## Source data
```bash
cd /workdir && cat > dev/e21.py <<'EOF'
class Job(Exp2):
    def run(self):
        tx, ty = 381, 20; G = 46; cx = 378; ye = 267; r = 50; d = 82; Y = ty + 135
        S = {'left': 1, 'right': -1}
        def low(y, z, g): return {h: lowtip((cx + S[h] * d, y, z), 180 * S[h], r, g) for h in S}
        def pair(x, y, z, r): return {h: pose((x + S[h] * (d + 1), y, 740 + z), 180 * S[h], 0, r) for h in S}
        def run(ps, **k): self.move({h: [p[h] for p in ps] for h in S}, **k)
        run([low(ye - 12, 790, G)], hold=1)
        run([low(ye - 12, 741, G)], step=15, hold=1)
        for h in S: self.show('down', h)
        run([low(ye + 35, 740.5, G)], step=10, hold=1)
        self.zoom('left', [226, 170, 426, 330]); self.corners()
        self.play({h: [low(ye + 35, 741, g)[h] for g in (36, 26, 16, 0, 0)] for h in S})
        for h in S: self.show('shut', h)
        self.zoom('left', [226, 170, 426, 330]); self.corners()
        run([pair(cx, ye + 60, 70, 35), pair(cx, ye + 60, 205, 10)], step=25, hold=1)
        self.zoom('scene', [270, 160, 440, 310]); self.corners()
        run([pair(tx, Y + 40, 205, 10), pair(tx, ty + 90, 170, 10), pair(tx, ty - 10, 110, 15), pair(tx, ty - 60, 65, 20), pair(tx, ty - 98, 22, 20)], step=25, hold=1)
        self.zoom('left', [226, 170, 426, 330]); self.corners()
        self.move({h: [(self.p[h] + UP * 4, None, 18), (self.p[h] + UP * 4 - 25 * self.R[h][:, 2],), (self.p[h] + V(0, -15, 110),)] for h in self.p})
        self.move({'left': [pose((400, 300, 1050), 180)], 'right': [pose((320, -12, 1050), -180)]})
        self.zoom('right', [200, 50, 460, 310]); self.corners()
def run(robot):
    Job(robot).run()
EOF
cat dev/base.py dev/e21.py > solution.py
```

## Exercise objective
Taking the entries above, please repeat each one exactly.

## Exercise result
```bash
cd /workdir && cat > dev/e21.py <<'EOF'
class Job(Exp2):
    def run(self):
        tx, ty = 381, 20; G = 46; cx = 378; ye = 267; r = 50; d = 82; Y = ty + 135
        S = {'left': 1, 'right': -1}
        def low(y, z, g): return {h: lowtip((cx + S[h] * d, y, z), 180 * S[h], r, g) for h in S}
        def pair(x, y, z, r): return {h: pose((x + S[h] * (d + 1), y, 740 + z), 180 * S[h], 0, r) for h in S}
        def run(ps, **k): self.move({h: [p[h] for p in ps] for h in S}, **k)
        run([low(ye - 12, 790, G)], hold=1)
        run([low(ye - 12, 741, G)], step=15, hold=1)
        for h in S: self.show('down', h)
        run([low(ye + 35, 740.5, G)], step=10, hold=1)
        self.zoom('left', [226, 170, 426, 330]); self.corners()
        self.play({h: [low(ye + 35, 741, g)[h] for g in (36, 26, 16, 0, 0)] for h in S})
        for h in S: self.show('shut', h)
        self.zoom('left', [226, 170, 426, 330]); self.corners()
        run([pair(cx, ye + 60, 70, 35), pair(cx, ye + 60, 205, 10)], step=25, hold=1)
        self.zoom('scene', [270, 160, 440, 310]); self.corners()
        run([pair(tx, Y + 40, 205, 10), pair(tx, ty + 90, 170, 10), pair(tx, ty - 10, 110, 15), pair(tx, ty - 60, 65, 20), pair(tx, ty - 98, 22, 20)], step=25, hold=1)
        self.zoom('left', [226, 170, 426, 330]); self.corners()
        self.move({h: [(self.p[h] + UP * 4, None, 18), (self.p[h] + UP * 4 - 25 * self.R[h][:, 2],), (self.p[h] + V(0, -15, 110),)] for h in self.p})
        self.move({'left': [pose((400, 300, 1050), 180)], 'right': [pose((320, -12, 1050), -180)]})
        self.zoom('right', [200, 50, 460, 310]); self.corners()
def run(robot):
    Job(robot).run()
EOF
cat dev/base.py dev/e21.py > solution.py
```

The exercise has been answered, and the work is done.